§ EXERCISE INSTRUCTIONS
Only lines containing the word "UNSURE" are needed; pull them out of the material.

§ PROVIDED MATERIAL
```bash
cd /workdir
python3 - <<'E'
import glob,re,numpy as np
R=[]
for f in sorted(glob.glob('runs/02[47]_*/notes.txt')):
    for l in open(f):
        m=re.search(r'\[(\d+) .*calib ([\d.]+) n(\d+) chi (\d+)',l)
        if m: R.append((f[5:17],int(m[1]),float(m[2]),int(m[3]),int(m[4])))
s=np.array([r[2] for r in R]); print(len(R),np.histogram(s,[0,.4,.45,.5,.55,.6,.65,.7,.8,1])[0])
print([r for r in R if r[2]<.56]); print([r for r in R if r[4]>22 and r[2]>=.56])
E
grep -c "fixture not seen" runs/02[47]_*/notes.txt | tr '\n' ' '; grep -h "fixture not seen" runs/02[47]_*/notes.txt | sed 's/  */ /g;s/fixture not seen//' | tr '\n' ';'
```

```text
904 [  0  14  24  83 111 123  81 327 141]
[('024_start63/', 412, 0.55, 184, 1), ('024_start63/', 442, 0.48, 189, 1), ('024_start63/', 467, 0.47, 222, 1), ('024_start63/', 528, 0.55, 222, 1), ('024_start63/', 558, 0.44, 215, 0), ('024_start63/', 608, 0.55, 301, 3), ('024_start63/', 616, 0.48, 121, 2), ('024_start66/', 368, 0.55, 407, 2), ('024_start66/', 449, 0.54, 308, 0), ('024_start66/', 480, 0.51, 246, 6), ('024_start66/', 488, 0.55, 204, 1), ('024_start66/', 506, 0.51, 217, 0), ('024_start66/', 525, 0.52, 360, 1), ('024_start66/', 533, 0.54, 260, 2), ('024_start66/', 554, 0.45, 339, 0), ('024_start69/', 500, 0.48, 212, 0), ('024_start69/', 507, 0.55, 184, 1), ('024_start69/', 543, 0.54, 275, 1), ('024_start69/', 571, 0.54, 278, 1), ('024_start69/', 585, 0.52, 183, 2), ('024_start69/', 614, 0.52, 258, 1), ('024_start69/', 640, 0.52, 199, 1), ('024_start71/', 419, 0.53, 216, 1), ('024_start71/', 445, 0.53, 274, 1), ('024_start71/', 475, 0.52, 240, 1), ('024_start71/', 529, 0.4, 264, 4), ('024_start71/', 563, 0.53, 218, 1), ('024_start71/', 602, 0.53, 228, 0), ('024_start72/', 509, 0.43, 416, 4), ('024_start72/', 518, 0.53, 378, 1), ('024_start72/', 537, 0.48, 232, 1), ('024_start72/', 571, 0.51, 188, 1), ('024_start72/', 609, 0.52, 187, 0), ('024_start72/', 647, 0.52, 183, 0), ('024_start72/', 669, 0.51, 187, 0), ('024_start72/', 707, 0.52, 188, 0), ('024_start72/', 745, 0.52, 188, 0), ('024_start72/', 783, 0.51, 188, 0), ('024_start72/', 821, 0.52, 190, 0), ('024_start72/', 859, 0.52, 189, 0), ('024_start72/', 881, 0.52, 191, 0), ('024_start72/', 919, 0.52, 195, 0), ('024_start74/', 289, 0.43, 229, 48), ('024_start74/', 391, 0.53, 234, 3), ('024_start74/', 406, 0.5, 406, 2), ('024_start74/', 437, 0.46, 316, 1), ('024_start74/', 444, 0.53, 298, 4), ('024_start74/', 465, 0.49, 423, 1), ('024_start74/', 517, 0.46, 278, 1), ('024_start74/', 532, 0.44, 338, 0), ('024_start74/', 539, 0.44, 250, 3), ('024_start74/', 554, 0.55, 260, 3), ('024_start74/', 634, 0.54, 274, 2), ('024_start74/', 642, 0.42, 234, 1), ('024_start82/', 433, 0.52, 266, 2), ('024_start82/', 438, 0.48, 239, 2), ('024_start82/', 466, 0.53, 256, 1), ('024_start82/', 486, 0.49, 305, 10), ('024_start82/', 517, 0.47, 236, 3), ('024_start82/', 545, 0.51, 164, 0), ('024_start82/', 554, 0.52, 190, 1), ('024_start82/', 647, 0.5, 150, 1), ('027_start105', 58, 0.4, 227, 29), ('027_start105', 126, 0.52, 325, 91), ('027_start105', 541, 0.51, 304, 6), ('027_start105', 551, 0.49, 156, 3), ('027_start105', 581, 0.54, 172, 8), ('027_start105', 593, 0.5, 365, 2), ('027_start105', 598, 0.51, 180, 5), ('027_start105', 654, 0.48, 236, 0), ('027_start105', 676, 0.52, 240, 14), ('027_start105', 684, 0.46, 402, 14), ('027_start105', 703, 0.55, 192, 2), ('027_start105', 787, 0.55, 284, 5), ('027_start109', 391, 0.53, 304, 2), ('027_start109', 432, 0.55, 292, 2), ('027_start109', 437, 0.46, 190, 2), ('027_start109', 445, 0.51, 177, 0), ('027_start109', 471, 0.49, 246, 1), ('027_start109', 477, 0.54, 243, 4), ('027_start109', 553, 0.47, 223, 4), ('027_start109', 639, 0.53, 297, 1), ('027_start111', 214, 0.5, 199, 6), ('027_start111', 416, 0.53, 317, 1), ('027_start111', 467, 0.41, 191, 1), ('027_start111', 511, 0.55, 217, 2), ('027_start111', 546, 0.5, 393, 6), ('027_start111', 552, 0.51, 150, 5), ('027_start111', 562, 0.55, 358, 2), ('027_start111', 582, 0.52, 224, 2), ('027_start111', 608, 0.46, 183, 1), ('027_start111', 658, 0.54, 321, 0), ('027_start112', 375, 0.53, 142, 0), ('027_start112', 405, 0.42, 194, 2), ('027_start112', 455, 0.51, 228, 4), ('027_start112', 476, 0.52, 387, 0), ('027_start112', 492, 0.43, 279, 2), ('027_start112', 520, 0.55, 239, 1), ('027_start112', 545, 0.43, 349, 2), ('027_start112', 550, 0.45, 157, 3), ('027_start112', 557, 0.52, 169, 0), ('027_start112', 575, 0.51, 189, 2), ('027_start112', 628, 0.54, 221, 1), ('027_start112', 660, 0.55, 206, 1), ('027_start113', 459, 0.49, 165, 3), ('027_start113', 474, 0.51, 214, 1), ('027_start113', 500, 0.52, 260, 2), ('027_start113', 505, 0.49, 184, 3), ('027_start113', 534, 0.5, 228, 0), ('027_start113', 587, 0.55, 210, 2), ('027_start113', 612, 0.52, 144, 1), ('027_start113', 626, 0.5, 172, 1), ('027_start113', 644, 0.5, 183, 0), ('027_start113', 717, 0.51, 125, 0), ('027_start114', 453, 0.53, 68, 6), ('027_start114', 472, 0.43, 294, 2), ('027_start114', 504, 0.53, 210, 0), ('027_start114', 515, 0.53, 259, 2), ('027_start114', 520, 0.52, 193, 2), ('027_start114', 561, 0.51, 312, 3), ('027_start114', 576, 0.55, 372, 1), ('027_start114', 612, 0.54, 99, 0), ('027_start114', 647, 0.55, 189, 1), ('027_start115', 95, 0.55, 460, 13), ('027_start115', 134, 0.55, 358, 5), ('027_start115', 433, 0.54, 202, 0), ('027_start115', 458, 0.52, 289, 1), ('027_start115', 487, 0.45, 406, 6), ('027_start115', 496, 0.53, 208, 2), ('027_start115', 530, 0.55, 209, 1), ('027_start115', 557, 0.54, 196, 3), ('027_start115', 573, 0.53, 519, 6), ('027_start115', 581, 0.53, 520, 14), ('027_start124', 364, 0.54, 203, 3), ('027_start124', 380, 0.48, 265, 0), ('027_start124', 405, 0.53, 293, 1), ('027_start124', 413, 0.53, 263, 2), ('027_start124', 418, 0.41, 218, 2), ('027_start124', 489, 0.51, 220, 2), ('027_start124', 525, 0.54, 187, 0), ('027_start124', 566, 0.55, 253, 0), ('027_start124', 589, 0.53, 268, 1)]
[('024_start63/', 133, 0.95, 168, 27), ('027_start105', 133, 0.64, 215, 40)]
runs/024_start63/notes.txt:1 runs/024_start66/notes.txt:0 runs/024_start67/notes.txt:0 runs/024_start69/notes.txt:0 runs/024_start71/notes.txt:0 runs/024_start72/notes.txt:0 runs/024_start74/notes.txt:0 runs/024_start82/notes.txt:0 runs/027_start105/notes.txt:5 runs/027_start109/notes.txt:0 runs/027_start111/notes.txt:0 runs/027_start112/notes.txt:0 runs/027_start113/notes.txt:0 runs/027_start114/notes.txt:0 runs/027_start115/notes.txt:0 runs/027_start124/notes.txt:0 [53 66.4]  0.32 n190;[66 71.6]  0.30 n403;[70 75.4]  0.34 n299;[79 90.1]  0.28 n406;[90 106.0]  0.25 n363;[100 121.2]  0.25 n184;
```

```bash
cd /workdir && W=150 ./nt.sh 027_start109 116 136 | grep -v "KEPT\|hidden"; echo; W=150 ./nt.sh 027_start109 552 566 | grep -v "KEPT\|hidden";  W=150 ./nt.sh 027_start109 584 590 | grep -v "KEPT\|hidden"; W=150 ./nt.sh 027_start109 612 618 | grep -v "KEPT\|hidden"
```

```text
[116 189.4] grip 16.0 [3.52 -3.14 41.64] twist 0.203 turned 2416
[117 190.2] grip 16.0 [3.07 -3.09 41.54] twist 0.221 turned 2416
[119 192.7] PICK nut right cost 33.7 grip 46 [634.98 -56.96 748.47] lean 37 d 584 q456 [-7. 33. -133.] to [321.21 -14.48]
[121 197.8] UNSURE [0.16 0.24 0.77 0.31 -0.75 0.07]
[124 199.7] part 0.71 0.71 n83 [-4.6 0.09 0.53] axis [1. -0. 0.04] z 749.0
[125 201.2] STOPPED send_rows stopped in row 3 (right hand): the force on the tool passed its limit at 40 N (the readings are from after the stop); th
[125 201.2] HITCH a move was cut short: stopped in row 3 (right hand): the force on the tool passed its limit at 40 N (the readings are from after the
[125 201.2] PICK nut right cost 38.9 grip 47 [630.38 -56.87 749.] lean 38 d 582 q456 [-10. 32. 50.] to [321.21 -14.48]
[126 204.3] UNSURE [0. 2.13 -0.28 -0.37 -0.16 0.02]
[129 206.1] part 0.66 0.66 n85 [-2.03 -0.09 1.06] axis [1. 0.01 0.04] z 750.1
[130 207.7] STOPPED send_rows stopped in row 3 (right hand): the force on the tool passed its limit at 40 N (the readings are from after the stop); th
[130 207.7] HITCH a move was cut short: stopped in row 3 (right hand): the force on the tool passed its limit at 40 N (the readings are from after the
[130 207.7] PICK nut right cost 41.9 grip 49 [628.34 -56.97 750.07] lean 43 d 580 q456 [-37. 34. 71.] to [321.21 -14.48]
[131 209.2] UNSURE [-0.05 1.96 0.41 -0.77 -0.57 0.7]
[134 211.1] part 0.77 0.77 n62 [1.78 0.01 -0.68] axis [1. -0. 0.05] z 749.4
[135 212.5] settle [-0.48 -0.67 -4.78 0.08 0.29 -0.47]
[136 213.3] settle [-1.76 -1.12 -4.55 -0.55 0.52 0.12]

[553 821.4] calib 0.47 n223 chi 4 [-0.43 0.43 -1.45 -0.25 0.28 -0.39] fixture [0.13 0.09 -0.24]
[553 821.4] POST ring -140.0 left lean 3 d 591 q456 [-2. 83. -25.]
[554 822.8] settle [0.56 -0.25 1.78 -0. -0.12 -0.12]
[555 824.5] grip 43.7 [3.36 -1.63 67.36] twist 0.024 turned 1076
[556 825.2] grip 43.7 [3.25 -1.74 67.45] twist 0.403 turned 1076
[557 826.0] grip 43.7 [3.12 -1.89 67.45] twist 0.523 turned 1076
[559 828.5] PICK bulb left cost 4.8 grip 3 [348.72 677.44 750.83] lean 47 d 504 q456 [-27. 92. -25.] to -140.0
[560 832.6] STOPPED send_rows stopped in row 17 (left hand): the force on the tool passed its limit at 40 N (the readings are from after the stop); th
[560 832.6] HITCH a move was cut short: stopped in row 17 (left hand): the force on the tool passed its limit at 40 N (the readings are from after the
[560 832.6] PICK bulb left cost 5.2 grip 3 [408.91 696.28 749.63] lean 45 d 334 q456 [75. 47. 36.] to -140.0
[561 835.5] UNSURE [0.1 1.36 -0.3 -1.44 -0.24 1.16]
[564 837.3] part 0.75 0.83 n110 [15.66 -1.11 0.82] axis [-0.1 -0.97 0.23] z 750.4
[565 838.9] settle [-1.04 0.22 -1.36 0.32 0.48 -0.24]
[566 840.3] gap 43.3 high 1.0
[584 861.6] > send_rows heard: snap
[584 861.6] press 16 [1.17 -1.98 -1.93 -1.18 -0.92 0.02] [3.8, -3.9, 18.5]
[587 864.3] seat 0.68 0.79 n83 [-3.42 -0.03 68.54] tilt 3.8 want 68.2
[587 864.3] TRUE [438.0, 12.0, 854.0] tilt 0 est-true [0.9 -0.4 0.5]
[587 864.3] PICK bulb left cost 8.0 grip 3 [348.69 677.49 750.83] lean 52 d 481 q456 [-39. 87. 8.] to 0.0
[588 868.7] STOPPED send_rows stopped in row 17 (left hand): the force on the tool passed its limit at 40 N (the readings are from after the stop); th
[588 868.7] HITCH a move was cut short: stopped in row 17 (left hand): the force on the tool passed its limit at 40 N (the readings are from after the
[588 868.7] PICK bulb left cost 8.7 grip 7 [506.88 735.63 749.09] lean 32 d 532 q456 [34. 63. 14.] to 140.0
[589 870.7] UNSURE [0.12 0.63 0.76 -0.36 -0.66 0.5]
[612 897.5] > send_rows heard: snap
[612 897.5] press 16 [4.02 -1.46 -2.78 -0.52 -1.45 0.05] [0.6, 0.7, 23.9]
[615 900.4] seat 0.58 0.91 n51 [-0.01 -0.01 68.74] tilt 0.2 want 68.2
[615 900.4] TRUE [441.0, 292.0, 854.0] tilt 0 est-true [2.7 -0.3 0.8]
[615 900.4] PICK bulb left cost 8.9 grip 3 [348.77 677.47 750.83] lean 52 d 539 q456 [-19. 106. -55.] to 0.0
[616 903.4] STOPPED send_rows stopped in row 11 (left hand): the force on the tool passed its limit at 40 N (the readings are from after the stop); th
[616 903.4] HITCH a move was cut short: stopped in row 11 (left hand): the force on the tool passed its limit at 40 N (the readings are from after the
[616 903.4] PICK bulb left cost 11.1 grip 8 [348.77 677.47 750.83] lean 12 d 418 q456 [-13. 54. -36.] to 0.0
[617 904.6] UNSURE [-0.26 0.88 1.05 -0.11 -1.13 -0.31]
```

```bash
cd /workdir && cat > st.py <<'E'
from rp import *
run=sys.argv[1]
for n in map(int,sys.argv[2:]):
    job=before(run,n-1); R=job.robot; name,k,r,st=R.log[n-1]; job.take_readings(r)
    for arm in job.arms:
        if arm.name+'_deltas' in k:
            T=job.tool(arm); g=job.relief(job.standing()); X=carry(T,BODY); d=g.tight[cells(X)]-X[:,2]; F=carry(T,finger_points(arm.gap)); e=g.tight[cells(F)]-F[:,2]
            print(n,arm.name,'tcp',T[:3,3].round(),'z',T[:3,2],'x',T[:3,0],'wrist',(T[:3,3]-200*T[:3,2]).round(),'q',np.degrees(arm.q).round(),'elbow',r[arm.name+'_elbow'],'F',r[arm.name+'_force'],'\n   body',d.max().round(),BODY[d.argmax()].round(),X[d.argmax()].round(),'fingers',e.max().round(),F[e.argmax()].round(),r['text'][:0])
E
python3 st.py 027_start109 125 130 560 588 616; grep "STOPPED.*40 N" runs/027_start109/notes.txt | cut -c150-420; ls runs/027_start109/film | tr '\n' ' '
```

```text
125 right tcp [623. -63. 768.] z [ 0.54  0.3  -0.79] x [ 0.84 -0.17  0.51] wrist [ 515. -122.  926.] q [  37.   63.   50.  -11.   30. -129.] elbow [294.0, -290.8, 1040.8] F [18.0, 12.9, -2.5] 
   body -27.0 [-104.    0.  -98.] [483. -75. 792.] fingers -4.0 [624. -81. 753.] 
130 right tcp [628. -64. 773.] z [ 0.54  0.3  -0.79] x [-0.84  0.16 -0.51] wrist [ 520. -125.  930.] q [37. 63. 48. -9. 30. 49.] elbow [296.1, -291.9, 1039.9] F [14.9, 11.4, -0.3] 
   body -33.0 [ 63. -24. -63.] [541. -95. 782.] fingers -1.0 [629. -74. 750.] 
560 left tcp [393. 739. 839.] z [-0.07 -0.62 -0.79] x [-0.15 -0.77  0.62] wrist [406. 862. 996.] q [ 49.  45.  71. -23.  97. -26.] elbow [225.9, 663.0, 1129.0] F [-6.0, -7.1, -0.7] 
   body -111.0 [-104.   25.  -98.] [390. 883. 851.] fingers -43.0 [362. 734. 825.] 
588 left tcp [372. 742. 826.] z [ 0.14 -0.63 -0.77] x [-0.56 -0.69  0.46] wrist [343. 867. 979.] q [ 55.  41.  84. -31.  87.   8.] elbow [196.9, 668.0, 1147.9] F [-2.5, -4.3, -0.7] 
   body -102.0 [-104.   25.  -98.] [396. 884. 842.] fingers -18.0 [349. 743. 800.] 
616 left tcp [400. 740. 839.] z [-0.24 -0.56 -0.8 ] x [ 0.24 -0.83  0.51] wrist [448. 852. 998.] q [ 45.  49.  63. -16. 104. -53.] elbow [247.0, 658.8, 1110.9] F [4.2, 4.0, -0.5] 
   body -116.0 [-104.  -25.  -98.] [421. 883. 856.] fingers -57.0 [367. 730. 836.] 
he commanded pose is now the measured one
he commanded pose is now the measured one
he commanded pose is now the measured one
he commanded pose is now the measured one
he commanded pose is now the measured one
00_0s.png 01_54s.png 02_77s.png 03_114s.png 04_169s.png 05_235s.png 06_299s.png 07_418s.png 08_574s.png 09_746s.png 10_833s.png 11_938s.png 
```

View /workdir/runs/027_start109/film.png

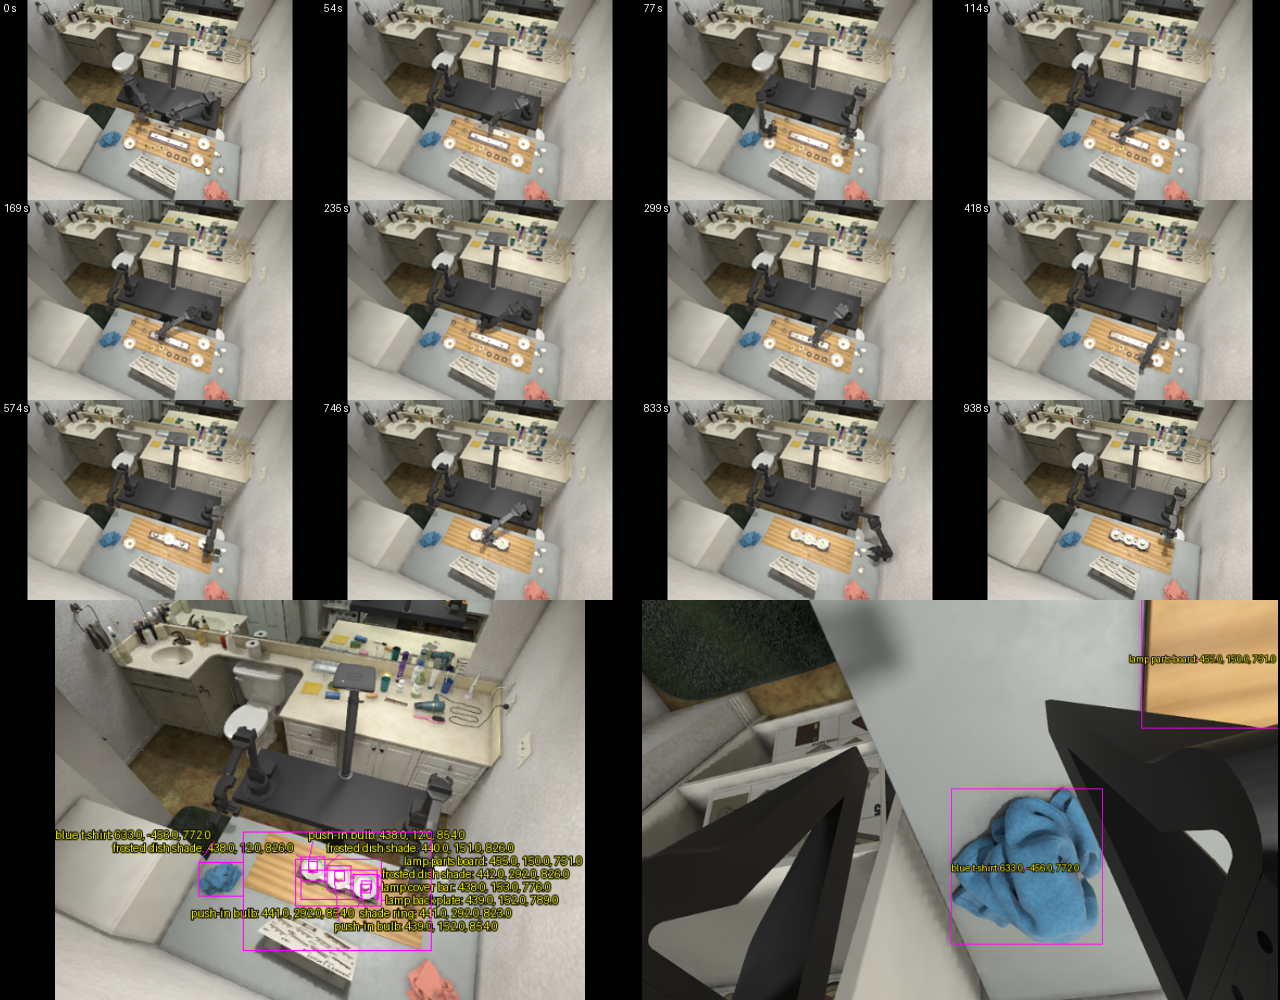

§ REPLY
[121 197.8] UNSURE [0.16 0.24 0.77 0.31 -0.75 0.07]
[126 204.3] UNSURE [0. 2.13 -0.28 -0.37 -0.16 0.02]
[131 209.2] UNSURE [-0.05 1.96 0.41 -0.77 -0.57 0.7]
[561 835.5] UNSURE [0.1 1.36 -0.3 -1.44 -0.24 1.16]
[589 870.7] UNSURE [0.12 0.63 0.76 -0.36 -0.66 0.5]
[617 904.6] UNSURE [-0.26 0.88 1.05 -0.11 -1.13 -0.31]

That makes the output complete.